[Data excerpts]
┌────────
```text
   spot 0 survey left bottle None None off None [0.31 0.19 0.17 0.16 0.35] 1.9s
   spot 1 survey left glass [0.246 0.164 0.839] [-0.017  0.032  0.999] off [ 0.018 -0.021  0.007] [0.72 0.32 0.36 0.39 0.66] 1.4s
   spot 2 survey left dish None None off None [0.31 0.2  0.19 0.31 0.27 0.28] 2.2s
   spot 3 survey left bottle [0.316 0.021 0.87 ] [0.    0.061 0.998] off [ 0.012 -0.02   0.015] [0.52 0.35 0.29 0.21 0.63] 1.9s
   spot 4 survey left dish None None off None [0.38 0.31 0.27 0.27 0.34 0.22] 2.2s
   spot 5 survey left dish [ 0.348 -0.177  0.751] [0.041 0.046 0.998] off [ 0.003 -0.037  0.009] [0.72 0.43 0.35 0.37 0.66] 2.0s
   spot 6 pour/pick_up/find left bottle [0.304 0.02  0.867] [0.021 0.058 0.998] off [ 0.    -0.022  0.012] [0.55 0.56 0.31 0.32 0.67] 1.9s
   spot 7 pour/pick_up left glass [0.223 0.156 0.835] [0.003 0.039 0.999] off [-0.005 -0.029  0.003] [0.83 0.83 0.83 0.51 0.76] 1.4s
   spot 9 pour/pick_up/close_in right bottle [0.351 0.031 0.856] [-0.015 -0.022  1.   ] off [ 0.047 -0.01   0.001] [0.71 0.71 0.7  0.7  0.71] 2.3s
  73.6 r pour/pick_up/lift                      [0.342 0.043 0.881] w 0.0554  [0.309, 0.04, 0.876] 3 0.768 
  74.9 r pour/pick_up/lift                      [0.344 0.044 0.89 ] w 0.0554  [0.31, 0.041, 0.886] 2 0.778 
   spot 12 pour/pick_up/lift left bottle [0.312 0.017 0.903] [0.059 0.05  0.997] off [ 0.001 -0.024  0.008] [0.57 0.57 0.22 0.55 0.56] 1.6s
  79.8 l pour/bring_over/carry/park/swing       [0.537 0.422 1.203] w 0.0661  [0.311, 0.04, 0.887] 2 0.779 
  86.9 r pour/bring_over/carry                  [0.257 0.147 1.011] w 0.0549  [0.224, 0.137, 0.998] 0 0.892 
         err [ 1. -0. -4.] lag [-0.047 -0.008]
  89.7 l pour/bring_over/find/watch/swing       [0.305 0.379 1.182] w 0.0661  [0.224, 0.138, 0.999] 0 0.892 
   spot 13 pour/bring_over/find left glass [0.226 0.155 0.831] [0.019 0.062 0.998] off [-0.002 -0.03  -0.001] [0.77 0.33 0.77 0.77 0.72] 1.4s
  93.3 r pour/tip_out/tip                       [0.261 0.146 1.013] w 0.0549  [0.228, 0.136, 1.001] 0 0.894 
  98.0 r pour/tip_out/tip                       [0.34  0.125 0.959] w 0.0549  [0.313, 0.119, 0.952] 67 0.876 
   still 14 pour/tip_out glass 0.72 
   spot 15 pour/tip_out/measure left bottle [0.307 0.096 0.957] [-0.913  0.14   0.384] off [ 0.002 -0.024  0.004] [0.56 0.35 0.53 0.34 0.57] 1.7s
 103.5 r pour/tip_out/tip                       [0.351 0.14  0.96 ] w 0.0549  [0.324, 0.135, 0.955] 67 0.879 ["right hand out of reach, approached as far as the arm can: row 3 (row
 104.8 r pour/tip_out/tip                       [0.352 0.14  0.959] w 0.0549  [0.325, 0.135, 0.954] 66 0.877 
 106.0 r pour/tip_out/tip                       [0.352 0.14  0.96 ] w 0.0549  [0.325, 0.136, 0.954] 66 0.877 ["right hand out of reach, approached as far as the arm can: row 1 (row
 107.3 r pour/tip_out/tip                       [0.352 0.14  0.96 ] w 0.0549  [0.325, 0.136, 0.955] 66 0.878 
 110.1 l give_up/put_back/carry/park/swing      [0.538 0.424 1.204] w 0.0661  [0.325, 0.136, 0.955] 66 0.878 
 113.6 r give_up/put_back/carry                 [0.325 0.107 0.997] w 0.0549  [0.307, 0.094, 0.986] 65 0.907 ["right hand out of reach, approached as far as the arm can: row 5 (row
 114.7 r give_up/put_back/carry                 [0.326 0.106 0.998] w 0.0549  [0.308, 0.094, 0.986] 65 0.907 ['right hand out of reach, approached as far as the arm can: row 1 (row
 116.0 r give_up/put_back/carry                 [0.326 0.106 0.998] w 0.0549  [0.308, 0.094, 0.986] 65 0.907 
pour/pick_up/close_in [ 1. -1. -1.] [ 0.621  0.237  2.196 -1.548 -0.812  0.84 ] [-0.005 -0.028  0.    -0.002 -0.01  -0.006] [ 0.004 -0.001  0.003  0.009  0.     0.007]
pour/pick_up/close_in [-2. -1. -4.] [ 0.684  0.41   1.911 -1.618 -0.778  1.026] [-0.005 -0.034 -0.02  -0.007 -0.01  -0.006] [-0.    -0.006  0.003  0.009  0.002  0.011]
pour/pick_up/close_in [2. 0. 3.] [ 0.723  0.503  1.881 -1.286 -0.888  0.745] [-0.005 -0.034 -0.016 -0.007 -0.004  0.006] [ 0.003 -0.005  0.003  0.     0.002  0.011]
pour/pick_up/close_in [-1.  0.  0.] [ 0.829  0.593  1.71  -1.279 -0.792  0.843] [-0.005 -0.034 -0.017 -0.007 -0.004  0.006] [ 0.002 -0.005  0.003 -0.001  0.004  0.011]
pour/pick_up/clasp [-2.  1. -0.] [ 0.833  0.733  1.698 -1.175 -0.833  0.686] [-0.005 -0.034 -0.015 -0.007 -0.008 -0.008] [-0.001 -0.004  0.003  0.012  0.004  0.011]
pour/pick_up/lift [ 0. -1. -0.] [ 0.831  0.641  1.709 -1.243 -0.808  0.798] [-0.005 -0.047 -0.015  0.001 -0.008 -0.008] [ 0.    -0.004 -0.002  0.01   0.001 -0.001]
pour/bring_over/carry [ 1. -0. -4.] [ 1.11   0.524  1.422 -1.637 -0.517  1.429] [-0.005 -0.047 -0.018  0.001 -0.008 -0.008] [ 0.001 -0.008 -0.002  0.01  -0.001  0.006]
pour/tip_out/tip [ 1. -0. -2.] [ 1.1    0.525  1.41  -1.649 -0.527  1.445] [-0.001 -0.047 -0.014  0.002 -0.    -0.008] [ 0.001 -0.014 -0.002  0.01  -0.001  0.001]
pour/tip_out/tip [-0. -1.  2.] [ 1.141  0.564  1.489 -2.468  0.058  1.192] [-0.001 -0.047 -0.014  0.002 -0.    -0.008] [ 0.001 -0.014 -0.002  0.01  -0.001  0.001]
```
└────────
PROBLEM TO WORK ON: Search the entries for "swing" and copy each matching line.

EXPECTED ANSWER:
  79.8 l pour/bring_over/carry/park/swing       [0.537 0.422 1.203] w 0.0661  [0.311, 0.04, 0.887] 2 0.779 
  89.7 l pour/bring_over/find/watch/swing       [0.305 0.379 1.182] w 0.0661  [0.224, 0.138, 0.999] 0 0.892 
 110.1 l give_up/put_back/carry/park/swing      [0.538 0.424 1.204] w 0.0661  [0.325, 0.136, 0.955] 66 0.878 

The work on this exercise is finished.